Das bayerische Kabinett gedachte B. mit einer Gedenkminute. "Wir trauern um ihn und werden sein Andenken auch öffentlich bewahren", erklärte Seehofer. "Das gesamte bayerische Kabinett verneigt sich mit Respekt und in Hochachtung vor dem Opfer von Solln." Sein Verhalten sei Vorbild für eine menschliche Gesellschaft, sein Tod Mahnung gegen Gleichgültigkeit, Brutalität und Gewalt.
Andacht auf dem Parkplatz des S-Bahnhofs
B. wird nach ZDF-Angaben postum auch mit dem "XY-Preis" auszeichnet. Mit dem Preis für Zivilcourage, den das Team von " Aktenzeichen XY...ungelöst" zusammen mit dem ZDF und dem Bundesinnenministerium 2002 ins Leben gerufen hat, werden jedes Jahr "Helden des Alltags" geehrt.
Ein Termin für B.s Beisetzung steht noch nicht fest. "Es hängt davon ab, wann die Leiche freigegeben wird", sagte sein Vater. Die Familie bat um Verständnis, dass sie sich nicht zu dem tragischen Überfall äußern möchte. "Wir möchten nicht öffentlich über unseren Sohn sprechen, das haben wir überall so kommuniziert."
Mit einem ökumenischen Gottesdienst am Parkplatz des S-Bahnhofs München-Solln, an dem B. angegriffen worden war, sollte am Mittwochabend dessen Zivilcourage gewürdigt werden.
Zwei der Jugendlichen hatten zuvor einen Rentner bedroht
Zeitgleich zum Beginn der Andacht ordneten die Münchner Verkehrsunternehmen eine Gedenkminute im Nahverkehr an. Um 18.30 Uhr sollten alle S- und U-Bahnen sowie Busse und Straßenbahnen eine Minute lang stillstehen, wie die Stadtverwaltung mitteilte. Die von Oberbürgermeister Christian Ude, SPD, angeregte Gedenkminute sollte den Fahrgästen Gelegenheit geben, ihre Trauer um den Toten zu bekunden. Seehofer rief alle staatlichen Behörden und alle Bürger in Bayern auf, sich an der Schweigeminute zu beteiligen.

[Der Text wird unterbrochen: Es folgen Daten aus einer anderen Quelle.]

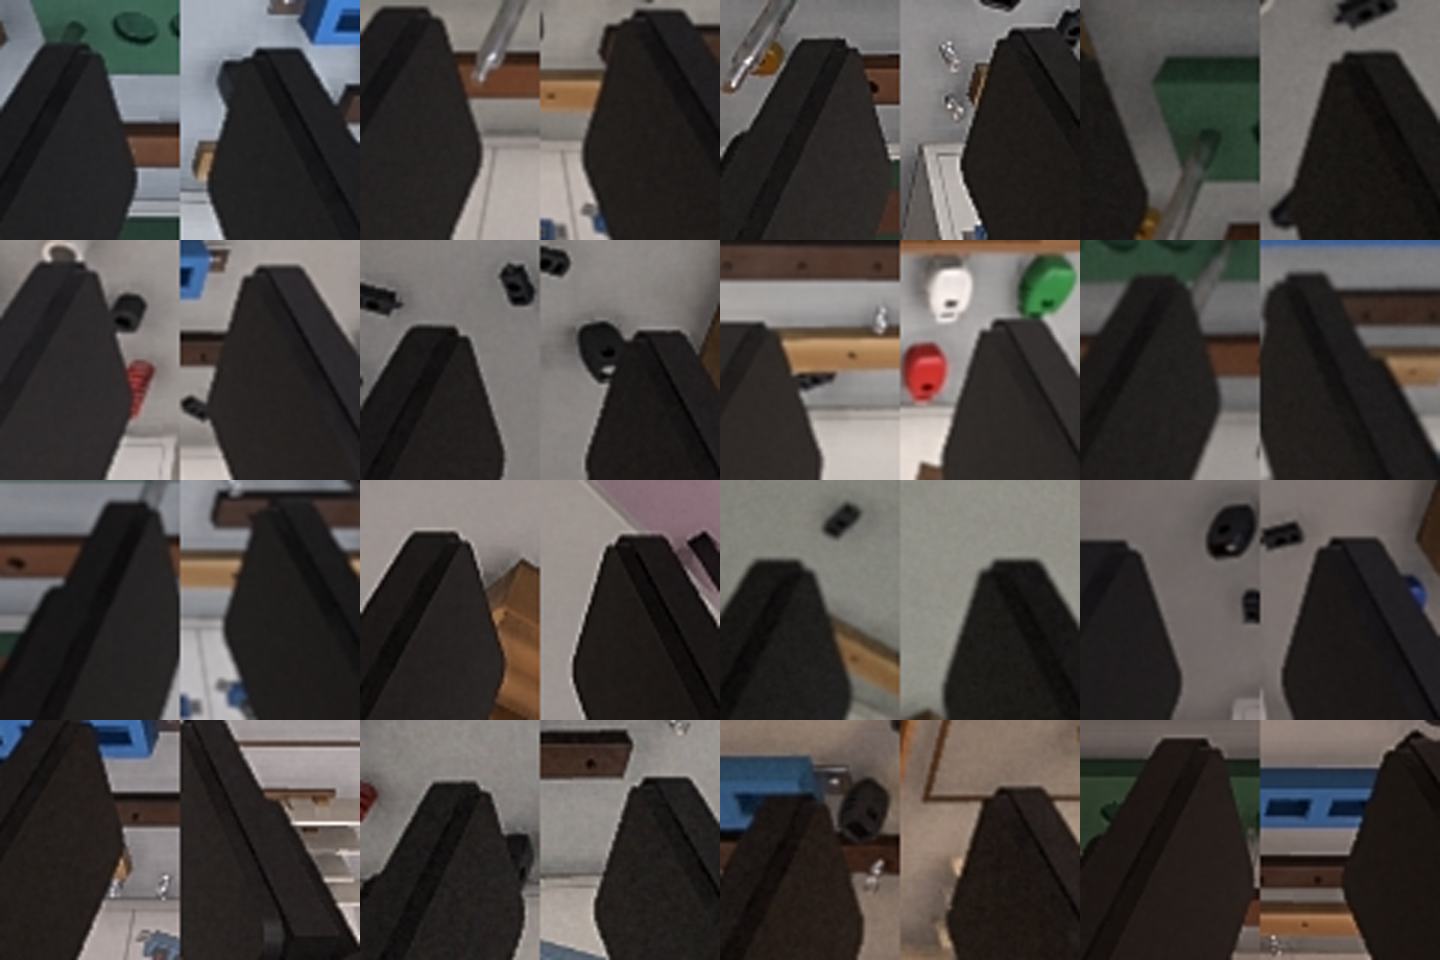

Die Polizei hat unterdessen 20 Zeugen vom S-Bahnhof Solln angehört. Es gebe keinerlei Verdachtsmomente, dass irgendeinem Anwesenden unterlassene Hilfeleistung anzulasten sei, betonte Polizeisprecher Peter Reichl.
Nach dem tödlichen Angriff sitzen drei junge Männer in Untersuchungshaft. Gegen die beiden Haupttäter im Alter von 17 und 18 Jahren wird wegen Mordes ermittelt. Gegen einen weiteren 17-Jährigen wird wegen versuchter räuberischer Erpressung ermittelt - er war bei dem Angriff nicht mehr dabei, hatte zuvor aber von den Kindern Geld verlangt und als erster auf eines der Kinder eingeschlagen.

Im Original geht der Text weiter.